Do You have COVID Brain?


MIAMI, Fla. (Ivanhoe Newswire) — For months research has shown how the COVID-19 virus affects the brain, causing infected patients to experience memory loss, difficulty sleeping, and problems focusing. But now, patients who have never had COVID are experiencing the same symptoms. Ivanhoe has details on why this is happening and what can be done to stop it.

Marco Trochez wasn’t caught off guard when he was diagnosed with bipolar disease.

“My dad is bipolar 1. He has bipolar 1 disorder and my sister has bipolar 3 disorder,” explained Trochez.

But what did catch him off guard was COVID-19.

“That sort of brought to me this kind of depression, anxiety, and this like fogginess,” Trochez continued.

He was also unable to sleep, was restless, and had problems focusing. Arthur Bregman, MD is a psychiatrist at Bregman Medical Group and said many of his patients who have never had COVID are experiencing what he has coined COVID psych brain. With COVID causing everyone’s anxiety levels to be elevated, “People’s cognitive function are disconnected and they’re foggy,” stated Dr. Bregman.

This can even cause memory problems. Dr. Bregman said people can find relief with the three R’s. The first is relationships.

“Go talk to a friend. Take a break,” shared Dr. Bregman.

Keeping a routine promotes good mental health. Set aside a particular time for work and exercise. The last R resilience, or the ability to bounce back, can be achieved by maintaining routines and relationships. But if the symptoms are severe …

“Those people may want to see a therapist,” said Dr. Bregman.

Marco works with his therapist on his COVID psych brain and is feeling much better now.

“Awareness, meditation helps a lot,” exclaimed Marco.

Giving himself and his pup, Pi, peace of mind.

Dr. Bregman said people who already have other mental conditions, such as anxiety or depression are more prone to COVID psych brain.

Contributors to this news report include: Milvionne Chery, Producer; Roque Correa, Editor; and, Judy Reich, Videographer.

REPORT #2814

BACKGROUND: Brain fog is a type of cognitive dysfunction which involves memory problems, lack of mental clarity, poor concentration, and the inability to focus. Some people also describe it as mental fatigue. Sometimes, the severity of brain fog can interfere with work or school. Chronic stress can cause mental fatigue. When your brain is exhausted, it becomes harder to think, reason, and focus. Poor sleep quality can also interfere with how well your brain functions. Sleeping too little can lead to poor concentration and cloudy thoughts. Hormonal changes can also trigger brain fog and affect memory and cause short-term cognitive impairment. If you have food allergies or sensitivities, brain fog may develop after eating certain foods like MSG, aspartame, peanuts, or dairy. Brain fog may be a known side effect of some medications. And, medical conditions associated with inflammation, fatigue, or changes in blood glucose level can also cause mental fatigue.


BRAIN FOG AND COVID: The term “brain fog” is one that more and more experts are using to describe a cluster of neurological symptoms that a lot of people who have had COVID-19 go on to experience for months after first being infected. These symptoms include memory and concentration problems, a general lack of sharpness, headaches, poor sleep, anxiety, and other lingering symptoms that seem rooted in the brain. A study published in the Journal of Infection, reported on a group of doctors who followed up with 120 former COVID patients three months after hospital discharge. They found around 1 in 3 said that memory loss was a persistent issue, and 28% said they still had problems concentrating.

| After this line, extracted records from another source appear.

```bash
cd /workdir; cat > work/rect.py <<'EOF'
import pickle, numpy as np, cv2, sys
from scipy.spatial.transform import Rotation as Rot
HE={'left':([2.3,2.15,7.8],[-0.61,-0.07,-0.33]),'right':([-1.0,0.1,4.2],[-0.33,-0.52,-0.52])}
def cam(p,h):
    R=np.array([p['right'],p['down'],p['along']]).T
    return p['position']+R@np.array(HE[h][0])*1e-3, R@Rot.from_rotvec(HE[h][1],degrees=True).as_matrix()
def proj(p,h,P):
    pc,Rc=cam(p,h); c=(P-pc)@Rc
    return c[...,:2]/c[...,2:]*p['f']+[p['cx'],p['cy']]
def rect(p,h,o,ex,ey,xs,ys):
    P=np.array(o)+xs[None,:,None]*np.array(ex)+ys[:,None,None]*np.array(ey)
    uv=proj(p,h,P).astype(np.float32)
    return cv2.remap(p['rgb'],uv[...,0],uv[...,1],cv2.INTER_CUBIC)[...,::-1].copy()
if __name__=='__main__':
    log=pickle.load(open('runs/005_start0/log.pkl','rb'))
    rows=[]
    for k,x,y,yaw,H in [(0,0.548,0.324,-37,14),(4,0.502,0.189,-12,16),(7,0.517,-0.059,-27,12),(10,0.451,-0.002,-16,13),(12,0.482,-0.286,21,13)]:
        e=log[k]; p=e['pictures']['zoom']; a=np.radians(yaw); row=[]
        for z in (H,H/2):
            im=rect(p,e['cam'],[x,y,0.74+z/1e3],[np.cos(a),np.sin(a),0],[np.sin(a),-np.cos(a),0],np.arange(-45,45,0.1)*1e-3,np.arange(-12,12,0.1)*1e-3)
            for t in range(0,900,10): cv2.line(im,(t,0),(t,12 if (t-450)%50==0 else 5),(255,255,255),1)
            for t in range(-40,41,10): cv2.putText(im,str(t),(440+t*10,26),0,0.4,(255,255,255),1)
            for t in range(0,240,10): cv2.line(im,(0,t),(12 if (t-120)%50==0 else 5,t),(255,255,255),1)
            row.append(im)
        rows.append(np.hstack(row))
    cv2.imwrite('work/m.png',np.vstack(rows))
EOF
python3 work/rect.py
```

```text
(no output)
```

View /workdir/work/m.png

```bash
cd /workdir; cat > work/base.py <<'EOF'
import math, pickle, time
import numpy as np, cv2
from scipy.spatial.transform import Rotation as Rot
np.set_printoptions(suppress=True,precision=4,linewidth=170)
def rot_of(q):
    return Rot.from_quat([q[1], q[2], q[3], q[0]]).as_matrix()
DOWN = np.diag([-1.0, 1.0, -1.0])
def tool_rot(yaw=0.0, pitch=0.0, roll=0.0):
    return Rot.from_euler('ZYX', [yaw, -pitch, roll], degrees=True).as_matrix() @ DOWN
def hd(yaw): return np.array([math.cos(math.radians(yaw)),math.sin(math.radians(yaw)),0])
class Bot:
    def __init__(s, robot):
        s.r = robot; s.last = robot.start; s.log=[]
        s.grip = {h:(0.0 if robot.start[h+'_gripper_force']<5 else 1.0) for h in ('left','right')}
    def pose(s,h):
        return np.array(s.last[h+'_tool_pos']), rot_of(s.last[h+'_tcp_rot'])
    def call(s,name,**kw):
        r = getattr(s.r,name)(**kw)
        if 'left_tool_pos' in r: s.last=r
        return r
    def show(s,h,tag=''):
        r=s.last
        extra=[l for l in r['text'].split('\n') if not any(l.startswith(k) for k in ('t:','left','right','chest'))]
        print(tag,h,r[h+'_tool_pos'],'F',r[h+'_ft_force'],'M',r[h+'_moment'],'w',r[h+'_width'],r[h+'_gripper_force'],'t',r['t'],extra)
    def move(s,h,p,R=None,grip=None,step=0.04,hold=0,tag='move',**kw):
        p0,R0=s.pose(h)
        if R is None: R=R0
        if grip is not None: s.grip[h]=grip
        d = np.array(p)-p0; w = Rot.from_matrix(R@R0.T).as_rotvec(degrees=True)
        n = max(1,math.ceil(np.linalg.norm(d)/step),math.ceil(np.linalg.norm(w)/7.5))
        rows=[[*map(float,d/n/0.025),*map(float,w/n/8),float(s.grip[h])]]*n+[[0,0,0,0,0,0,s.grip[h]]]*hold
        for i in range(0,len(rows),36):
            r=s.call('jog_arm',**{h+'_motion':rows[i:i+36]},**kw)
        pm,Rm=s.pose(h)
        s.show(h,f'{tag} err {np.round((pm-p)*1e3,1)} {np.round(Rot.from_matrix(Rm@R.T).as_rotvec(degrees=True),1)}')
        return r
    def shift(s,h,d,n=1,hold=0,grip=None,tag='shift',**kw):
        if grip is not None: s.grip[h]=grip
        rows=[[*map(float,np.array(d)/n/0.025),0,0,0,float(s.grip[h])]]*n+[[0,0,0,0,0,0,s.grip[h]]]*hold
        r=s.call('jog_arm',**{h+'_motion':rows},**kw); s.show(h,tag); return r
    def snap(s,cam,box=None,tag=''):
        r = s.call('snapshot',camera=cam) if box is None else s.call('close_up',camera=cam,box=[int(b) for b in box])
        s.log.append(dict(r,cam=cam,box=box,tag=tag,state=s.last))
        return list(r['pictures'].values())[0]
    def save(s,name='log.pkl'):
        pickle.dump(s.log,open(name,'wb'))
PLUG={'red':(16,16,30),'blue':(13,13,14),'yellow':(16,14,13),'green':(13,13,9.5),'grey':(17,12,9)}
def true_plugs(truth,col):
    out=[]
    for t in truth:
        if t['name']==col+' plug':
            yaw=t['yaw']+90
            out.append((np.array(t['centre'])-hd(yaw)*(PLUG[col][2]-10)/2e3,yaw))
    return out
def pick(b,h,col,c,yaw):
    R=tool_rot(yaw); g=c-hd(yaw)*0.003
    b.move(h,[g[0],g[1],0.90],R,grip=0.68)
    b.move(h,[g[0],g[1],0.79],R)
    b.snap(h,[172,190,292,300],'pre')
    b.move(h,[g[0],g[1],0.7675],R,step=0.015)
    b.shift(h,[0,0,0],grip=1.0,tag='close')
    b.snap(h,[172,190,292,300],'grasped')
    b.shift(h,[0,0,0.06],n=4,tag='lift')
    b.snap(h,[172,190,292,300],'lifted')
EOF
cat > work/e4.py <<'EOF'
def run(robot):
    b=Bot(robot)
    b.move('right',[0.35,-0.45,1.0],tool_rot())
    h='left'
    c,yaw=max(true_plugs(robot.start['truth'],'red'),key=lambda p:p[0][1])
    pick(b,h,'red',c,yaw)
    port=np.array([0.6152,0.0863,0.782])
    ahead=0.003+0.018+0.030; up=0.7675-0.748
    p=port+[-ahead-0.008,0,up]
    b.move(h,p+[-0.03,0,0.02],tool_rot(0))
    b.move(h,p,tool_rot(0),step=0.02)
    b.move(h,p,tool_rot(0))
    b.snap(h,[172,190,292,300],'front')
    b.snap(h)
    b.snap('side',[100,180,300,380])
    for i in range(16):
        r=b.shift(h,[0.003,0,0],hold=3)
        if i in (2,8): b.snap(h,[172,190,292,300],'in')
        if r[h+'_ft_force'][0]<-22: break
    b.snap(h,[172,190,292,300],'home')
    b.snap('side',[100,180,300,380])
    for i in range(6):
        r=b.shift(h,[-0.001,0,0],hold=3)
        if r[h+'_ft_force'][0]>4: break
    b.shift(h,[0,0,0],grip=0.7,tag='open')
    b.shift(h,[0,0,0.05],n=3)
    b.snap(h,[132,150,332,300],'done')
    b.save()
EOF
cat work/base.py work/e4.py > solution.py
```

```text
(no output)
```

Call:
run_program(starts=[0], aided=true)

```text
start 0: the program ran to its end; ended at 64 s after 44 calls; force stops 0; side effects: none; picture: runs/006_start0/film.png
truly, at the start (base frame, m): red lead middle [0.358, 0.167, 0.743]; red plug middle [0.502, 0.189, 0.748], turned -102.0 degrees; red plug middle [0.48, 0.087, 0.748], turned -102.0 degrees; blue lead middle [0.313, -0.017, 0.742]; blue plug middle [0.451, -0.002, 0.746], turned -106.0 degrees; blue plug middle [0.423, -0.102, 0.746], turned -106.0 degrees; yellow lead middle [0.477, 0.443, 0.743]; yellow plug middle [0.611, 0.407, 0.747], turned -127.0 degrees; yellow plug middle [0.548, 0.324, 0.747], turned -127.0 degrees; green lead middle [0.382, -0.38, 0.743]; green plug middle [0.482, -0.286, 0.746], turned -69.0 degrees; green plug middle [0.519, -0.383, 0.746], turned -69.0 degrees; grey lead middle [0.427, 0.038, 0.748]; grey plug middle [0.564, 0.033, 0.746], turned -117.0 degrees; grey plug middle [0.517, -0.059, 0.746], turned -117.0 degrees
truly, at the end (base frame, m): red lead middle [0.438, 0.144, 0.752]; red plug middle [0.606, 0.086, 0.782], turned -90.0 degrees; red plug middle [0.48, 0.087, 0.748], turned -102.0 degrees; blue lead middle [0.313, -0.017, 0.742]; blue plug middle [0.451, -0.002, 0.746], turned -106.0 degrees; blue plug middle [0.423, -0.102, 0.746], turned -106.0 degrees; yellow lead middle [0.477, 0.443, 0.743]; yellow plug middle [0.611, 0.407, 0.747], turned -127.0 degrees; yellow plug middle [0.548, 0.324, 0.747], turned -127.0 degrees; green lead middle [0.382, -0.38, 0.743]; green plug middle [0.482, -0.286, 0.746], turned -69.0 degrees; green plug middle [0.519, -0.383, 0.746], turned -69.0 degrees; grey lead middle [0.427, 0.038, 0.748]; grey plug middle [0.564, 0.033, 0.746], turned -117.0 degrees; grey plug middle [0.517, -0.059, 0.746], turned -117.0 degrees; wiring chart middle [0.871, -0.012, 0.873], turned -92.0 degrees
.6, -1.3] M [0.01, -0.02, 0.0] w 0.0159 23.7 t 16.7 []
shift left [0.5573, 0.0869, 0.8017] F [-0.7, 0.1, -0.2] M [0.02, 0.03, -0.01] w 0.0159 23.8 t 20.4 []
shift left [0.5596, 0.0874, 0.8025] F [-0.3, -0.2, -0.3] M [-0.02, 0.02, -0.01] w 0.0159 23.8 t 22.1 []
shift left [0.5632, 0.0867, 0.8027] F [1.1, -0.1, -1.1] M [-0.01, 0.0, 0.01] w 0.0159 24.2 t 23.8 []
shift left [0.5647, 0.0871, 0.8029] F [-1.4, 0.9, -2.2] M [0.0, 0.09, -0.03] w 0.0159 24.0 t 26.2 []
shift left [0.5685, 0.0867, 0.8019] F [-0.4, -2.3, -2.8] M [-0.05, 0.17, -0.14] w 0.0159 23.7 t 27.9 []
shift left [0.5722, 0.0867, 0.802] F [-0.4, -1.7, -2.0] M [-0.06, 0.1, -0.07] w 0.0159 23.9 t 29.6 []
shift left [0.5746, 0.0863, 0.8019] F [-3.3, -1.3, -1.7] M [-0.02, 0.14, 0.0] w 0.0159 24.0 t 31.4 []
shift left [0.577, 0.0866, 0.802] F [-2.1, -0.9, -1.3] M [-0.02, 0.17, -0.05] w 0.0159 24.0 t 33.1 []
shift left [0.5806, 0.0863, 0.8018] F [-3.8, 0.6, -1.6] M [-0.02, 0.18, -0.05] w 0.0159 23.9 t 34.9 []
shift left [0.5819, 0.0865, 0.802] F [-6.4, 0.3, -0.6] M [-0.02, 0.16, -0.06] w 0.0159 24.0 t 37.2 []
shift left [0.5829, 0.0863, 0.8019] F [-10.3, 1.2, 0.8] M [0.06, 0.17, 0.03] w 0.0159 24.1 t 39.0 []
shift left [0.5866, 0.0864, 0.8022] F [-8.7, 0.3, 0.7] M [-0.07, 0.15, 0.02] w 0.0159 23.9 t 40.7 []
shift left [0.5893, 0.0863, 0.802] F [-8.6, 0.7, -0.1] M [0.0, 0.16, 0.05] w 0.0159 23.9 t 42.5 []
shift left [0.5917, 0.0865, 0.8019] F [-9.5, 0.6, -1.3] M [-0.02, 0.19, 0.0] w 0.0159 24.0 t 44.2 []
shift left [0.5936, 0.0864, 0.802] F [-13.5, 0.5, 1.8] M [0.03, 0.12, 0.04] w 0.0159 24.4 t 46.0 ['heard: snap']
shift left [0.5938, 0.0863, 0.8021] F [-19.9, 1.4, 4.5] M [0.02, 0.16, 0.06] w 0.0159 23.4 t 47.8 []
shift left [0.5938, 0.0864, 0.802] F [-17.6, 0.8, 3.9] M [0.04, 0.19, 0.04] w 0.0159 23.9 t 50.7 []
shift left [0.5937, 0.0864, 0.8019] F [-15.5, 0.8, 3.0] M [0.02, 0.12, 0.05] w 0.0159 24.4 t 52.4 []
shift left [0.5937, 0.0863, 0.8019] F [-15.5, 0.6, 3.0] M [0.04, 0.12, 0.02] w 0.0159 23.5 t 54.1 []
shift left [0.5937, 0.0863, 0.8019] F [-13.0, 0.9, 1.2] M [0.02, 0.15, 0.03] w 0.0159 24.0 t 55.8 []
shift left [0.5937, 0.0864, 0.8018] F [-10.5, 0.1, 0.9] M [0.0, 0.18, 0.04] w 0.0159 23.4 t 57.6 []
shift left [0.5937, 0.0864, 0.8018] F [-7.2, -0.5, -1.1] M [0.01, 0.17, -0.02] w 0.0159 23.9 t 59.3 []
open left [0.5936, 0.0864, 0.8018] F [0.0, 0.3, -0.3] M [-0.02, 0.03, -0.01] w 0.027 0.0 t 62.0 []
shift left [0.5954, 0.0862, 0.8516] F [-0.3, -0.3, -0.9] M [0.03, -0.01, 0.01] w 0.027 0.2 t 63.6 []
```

Another report, published by researchers at Indiana University, surveyed more than 1,500 COVID patients, and they were still experiencing concentration and memory. One of the leading explanations for brain fog and other lingering COVID-related brain symptoms involves the immune system’s reaction to the infection. “When the immune system gets revved up in response to a virus, there could be a cytokine explosion in the brain that does all types of damage,” says Leonard Jason, PhD, a professor of clinical psychology and director of the Center for Community Research at DePaul University. “So the immune system has the hit, and then it does the structural damage to the brain.”


STRATEGIES TO OVERCOME BRAIN FOG: Psychologist, Dr. Yvonne Thomas, PhD, explains that pandemic brain fog is caused by living through a period of intense, on-going stress and unknown variables that impact every single moment of our lives. There are some strategies that she says can help break through the exhaustion. Movement is essential not only to our physical health but our mental and emotional well-being. During this time, it’s vital to work in some exercise, even 30 minutes a day, to keep your brain happy. Prioritizing mindfulness by blocking time to meditate, practice deep breathing, and other soothing tactics can help. By doing this, we force ourselves to live in the present moment, helping to eliminate other thoughts and worries. If you can’t seem to boost your own creativity or get out of a funk, Thomas says seeking a therapist who specializes in work-related issues can be beneficial. “With the pandemic causing or exacerbating emotional issues which already existed for a person, it is important for him or her to properly deal with one’s feelings and become knowledgeable of healthier ways to better cope,” Thomas said.